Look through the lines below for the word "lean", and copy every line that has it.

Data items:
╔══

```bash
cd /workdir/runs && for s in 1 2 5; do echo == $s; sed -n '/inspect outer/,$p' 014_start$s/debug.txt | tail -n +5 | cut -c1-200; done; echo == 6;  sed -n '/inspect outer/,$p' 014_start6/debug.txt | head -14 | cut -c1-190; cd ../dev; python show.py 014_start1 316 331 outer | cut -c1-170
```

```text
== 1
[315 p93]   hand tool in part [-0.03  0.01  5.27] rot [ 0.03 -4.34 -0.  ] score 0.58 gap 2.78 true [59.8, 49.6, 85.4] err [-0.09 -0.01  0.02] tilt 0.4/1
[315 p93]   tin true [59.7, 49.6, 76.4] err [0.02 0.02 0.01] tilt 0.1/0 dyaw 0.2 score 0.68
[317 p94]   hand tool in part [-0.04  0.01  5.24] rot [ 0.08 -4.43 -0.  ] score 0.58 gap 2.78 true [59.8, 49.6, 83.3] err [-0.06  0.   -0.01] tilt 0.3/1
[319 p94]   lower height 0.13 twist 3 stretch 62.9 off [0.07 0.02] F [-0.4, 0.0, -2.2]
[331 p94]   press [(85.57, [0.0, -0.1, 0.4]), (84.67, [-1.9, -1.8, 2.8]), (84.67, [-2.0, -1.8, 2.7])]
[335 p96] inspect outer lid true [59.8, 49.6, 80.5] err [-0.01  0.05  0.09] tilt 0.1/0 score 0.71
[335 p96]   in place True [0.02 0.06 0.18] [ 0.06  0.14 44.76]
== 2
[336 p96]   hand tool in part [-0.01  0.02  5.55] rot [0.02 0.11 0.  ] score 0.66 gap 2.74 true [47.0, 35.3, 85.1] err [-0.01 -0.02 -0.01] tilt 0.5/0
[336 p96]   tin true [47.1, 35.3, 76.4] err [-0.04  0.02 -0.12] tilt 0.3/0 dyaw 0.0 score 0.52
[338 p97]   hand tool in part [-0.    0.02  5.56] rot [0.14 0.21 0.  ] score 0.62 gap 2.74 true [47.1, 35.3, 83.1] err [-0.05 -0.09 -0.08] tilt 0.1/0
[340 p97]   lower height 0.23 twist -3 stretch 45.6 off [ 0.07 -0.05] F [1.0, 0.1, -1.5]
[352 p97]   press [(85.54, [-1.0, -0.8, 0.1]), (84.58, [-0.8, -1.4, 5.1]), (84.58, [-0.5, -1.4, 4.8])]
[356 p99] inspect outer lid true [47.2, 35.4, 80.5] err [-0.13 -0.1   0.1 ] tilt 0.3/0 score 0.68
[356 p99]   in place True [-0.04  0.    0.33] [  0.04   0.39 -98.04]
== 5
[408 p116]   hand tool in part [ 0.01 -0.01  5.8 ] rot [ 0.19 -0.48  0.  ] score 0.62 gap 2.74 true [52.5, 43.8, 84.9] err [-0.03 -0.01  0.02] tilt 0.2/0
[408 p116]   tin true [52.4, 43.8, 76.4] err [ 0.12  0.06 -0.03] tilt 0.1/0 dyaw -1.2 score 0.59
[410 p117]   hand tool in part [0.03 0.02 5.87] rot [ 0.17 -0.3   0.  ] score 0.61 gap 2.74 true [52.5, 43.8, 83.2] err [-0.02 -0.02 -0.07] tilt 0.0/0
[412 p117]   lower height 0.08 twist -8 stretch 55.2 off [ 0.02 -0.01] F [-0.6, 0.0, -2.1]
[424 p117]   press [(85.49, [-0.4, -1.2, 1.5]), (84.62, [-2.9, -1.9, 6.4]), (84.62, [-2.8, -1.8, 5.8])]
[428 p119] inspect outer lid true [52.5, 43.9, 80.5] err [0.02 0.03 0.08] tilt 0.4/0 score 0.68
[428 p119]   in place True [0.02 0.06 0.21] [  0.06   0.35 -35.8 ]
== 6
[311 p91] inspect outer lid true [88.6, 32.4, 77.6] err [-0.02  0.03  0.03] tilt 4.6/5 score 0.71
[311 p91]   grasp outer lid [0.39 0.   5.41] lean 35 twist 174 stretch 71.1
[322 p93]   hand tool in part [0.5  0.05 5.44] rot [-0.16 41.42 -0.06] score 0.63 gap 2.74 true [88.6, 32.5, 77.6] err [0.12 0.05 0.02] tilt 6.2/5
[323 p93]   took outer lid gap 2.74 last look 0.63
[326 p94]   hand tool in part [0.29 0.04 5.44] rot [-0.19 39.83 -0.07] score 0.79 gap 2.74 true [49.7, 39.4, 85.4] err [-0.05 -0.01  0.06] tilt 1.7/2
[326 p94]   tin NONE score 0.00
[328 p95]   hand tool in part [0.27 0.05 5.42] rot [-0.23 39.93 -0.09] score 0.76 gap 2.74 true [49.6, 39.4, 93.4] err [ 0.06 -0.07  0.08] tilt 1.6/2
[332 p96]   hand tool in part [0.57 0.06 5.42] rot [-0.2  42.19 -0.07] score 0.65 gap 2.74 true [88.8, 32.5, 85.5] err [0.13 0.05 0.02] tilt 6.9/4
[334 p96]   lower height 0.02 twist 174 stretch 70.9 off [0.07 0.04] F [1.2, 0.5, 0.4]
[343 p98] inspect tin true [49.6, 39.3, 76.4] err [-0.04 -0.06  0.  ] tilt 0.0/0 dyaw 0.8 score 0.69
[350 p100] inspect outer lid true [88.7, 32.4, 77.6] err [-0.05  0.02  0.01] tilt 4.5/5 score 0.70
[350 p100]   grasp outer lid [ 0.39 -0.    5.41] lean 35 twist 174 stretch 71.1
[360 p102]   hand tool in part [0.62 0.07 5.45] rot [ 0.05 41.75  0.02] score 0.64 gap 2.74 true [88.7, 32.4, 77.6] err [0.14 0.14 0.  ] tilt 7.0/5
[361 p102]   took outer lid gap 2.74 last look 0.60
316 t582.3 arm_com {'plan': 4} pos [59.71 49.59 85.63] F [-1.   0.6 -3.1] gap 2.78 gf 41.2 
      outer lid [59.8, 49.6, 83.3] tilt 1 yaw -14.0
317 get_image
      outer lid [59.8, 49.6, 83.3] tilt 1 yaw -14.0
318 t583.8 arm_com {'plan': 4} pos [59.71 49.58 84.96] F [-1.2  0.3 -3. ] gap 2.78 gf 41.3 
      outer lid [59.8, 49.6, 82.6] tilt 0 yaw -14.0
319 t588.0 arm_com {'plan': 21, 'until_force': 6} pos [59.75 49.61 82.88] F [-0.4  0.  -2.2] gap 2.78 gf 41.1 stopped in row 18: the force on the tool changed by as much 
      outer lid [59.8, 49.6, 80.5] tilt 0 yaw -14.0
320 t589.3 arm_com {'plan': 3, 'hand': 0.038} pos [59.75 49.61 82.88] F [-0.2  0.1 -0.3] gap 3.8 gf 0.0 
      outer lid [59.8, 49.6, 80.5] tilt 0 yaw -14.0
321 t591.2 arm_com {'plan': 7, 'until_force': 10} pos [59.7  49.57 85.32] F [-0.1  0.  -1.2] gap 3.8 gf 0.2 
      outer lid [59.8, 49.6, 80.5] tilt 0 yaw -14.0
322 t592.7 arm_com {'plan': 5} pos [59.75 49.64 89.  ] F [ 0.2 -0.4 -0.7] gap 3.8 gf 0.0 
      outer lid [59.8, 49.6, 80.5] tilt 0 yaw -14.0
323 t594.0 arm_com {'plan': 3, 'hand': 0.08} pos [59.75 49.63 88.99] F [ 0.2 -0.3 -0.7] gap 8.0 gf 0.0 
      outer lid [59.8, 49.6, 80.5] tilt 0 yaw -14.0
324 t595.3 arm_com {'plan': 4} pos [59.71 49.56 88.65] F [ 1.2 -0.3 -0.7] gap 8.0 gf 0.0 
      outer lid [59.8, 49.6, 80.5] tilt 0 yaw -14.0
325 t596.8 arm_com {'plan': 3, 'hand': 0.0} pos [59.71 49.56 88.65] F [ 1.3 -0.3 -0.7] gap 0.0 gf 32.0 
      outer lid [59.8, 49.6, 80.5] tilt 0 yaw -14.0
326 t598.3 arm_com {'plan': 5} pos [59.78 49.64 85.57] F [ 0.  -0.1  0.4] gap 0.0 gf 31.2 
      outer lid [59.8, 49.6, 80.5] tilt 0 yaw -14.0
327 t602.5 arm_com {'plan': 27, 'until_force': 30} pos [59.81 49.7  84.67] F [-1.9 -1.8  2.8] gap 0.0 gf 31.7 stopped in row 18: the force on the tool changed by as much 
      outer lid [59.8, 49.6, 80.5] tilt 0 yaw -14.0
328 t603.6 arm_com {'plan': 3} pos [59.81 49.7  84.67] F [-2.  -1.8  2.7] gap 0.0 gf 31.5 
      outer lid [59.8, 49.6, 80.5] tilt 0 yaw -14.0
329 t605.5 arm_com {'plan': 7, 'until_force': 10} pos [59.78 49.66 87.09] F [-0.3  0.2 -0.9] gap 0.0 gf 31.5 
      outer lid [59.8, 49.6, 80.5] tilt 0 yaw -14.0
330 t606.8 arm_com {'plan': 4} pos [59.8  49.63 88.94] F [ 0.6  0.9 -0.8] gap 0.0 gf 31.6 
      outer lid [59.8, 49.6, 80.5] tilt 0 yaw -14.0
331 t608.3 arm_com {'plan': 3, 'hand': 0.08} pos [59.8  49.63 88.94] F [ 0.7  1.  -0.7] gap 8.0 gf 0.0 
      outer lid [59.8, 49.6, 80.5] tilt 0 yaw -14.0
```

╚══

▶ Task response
[311 p91]   grasp outer lid [0.39 0.   5.41] lean 35 twist 174 stretch 71.1
[350 p100]   grasp outer lid [ 0.39 -0.    5.41] lean 35 twist 174 stretch 71.1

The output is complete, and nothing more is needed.